Instagram es adictivo, se sabe. Como todas las redes sociales, ha sido diseñado para robar nuestra atención. Y cumple bien su cometido: yo mismo a veces paso mucho tiempo consumiendo vídeos tontos, vídeos que nunca vería si no tuviera un perfil en Instagram. Uno, el otro día, me dio qué pensar. En este, un hombre predica el Evangelio en un espacio público. Dando voces, exhorta a la conversión cuando de pronto una mujer se coloca a su lado y se pone a lanzar diatribas contra el Gobierno. De modo que las voces de uno se mezclan con las voces de la otra. En un momento dado, el predicador se queja porque la mujer le está robando protagonismo. «Espera que termine lo mío», le dice. Pero ella sigue dando gritos contra los socialistas. Y empieza así una competición absurda por ver quién acapara más atención.

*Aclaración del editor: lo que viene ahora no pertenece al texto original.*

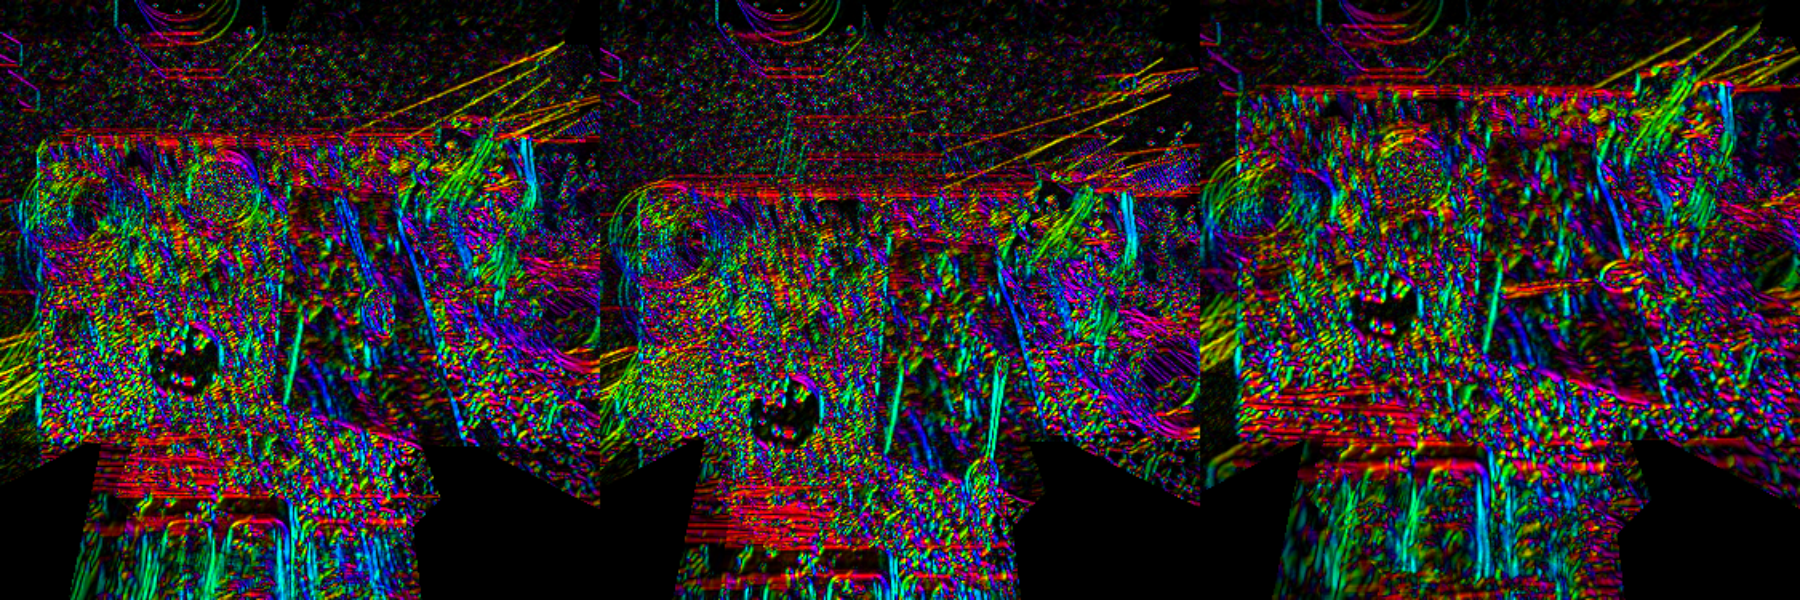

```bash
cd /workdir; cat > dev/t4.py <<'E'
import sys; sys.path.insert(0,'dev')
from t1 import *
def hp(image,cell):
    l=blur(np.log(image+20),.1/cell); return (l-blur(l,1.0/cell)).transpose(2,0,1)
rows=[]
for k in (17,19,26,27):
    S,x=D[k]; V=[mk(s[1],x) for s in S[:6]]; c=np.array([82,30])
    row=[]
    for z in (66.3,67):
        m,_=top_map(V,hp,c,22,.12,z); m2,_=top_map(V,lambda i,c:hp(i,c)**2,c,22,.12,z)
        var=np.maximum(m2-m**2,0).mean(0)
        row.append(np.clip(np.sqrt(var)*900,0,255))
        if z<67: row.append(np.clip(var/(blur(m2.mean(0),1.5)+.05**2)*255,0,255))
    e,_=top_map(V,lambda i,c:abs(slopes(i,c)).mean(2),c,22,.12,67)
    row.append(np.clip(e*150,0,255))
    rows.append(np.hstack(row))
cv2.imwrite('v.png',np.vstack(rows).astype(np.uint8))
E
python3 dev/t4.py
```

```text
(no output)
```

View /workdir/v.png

Para cada uno de los dos, su apocalipsis es el más importante. Para cada uno de los dos, el destino del mundo depende de su mensaje. Para cada uno de los dos, los demás tienen que darse cuenta de que ellos tienen la razón.
Viendo el vídeo, me dije que es el ejemplo perfecto de cómo cada uno de nosotros vive esclavo de un relato mental. Y pensé, por las fechas en las que estamos, que eso mismo es lo que pasa en las cenas navideñas. Cenas en la que se evidencia la naturaleza monologuista del ser humano. Da igual lo que se hable, que cada uno volverá a casa con su relato y teniendo la razón. Las redes sociales son otro ejemplo. Cada perfil es una jaula ideológica. Cada perfil es un predicador. Un discurso que acaba confundiéndose con el discurso del otro en el mercado de las opiniones. En el mercado de las creencias. En el mercado de las verdades.
Pero volviendo a la cena de Navidad, en ella se pone a prueba nuestro umbral de tolerancia. Porque todos somos muy tolerantes en abstracto, cuando hay una pancarta, pero esa tolerancia deja mucho que desear en el terreno práctico, cuando se trata de convivir unas horas con alguien que no piensa como nosotros al lado. Por eso me he propuesto, como medida cautelar, no decir lo que pienso ni manifestar mis opiniones sobre ningún tema, ya sea político o religioso, que suelen ser los más delicados. Comer alegremente, beber alegremente: este es mi plan. Callar al predicador que tengo dentro de la cabeza y que incansablemente busca adeptos.
Os lo digo en serio, una vez me callé en la cena de Navidad. Hice el experimento. No solo bebí más y mejor, sino que todos al final querían saber mi opinión. Es decir, lo que muchas veces intenté conseguir hablando por los codos, lo logré callándome. El silencio es mucho más atractivo. ¿Quieres ser más sexy? Cállate. Eso diría si fuera yo un coach del amor.
En un mundo donde todos quieren ser escuchados, no hay mayor atractivo que callarse, ceder protagonismo y disfrutar de los entremeses. Nunca entendí a los que quieren las primeras filas en la sala de cine o en los conciertos. Siempre encuentro mejor la parte de atrás, donde nadie puede verte. Cállate: este es mi consejo para las navidades, aunque se extiende a cualquier época del año. Haz la prueba y verás qué resultado. Te darás cuenta de lo ligera que se vuelve la vida cuando uno deja de darse tanta importancia a sí mismo.